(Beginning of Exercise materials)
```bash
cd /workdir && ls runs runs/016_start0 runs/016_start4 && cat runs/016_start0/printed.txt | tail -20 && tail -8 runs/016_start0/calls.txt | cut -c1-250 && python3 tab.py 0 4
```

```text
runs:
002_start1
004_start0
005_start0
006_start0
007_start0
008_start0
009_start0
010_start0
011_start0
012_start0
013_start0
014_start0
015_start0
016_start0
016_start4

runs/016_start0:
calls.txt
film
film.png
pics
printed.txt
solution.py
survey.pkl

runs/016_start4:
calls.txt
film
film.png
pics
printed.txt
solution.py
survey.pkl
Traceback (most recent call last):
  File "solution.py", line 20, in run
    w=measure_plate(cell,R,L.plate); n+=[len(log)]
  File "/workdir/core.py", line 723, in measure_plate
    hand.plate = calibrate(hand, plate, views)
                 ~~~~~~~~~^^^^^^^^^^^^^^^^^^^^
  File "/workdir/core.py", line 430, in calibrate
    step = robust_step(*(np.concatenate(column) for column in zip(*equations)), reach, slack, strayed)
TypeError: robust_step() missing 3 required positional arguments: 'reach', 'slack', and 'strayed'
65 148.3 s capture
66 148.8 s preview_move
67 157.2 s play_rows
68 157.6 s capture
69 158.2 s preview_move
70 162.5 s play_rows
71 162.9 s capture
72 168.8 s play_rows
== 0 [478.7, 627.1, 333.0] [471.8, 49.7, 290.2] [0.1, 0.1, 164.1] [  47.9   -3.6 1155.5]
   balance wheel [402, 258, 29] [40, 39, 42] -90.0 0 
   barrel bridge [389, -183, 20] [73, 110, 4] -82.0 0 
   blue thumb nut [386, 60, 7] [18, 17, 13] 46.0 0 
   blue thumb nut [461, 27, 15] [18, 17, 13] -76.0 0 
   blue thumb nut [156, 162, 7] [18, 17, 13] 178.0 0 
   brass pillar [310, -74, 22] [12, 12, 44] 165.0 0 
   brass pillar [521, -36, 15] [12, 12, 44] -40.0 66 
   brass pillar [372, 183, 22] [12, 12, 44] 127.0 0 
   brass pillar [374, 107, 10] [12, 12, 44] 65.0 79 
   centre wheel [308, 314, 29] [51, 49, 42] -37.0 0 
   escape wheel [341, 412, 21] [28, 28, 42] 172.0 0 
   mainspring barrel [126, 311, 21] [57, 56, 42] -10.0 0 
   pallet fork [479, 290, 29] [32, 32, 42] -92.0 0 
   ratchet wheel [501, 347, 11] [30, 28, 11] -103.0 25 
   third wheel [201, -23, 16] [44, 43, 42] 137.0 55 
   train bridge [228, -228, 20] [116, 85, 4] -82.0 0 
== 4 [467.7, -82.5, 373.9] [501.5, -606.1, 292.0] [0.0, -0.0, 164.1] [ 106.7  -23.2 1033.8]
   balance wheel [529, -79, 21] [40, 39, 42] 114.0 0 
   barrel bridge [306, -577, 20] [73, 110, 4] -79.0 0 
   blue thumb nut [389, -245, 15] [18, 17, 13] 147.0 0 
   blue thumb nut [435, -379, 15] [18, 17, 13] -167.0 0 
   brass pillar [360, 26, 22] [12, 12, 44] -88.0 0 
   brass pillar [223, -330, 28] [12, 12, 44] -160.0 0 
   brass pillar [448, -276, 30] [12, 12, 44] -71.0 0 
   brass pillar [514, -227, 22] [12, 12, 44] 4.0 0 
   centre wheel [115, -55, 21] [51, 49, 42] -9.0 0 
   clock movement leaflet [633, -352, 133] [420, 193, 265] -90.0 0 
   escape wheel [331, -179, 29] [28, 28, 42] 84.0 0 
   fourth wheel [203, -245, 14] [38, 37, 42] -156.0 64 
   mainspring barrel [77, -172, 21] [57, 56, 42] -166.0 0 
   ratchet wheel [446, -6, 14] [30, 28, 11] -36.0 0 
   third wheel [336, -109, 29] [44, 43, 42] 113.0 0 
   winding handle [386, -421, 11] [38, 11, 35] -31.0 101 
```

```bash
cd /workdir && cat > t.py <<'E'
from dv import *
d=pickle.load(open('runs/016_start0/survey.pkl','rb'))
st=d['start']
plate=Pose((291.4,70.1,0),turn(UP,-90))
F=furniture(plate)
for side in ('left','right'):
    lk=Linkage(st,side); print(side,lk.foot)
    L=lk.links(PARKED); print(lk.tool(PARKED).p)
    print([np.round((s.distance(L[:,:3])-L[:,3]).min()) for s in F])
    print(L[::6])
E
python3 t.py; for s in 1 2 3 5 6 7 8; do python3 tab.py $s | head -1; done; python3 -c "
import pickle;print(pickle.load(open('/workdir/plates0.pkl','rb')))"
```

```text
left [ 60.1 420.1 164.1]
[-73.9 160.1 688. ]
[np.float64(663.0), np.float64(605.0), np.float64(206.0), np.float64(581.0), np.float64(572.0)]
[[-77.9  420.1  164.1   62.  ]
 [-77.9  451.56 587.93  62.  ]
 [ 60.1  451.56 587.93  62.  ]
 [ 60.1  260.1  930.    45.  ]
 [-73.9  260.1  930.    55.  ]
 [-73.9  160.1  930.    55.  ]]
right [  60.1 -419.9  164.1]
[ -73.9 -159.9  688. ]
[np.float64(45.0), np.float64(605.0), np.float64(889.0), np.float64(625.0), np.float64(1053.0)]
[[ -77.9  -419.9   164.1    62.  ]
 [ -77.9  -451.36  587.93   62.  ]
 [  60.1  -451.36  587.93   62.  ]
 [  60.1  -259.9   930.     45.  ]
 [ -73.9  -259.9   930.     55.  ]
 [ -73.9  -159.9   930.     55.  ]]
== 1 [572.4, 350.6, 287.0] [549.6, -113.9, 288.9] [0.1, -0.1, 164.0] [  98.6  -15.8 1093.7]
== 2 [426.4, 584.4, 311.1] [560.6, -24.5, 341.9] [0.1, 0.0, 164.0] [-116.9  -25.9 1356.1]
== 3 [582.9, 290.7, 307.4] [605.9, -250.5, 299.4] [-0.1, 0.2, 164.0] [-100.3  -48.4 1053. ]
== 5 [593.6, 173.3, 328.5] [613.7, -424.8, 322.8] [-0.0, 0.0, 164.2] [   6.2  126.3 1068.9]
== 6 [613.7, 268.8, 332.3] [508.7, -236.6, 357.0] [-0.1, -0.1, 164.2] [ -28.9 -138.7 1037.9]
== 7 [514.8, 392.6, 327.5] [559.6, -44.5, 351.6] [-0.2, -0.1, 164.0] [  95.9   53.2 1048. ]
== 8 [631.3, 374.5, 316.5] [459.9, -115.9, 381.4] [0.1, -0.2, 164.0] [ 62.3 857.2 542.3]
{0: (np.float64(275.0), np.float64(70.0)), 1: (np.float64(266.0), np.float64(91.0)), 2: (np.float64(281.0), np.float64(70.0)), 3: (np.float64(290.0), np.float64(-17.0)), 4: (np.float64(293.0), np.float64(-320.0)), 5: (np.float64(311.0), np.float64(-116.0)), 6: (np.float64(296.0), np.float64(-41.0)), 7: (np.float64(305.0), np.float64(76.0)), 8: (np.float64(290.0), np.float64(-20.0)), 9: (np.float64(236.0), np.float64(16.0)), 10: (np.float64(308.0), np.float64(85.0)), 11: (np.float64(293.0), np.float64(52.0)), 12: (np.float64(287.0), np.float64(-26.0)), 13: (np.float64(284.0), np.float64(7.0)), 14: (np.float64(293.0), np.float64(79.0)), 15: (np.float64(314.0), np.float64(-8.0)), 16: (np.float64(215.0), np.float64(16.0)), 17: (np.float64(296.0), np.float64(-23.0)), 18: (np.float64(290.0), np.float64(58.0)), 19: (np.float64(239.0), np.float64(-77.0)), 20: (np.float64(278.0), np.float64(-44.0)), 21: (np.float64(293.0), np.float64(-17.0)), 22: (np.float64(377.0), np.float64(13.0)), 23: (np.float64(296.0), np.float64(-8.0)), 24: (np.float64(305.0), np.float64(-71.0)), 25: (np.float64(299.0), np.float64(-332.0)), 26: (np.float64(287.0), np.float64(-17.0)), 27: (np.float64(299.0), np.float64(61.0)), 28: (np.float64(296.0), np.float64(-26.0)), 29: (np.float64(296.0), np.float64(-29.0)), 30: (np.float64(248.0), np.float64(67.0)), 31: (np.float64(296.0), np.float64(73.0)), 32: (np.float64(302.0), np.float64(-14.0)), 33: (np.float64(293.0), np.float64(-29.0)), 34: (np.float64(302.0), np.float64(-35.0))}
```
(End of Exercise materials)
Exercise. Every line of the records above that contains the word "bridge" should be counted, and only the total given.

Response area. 3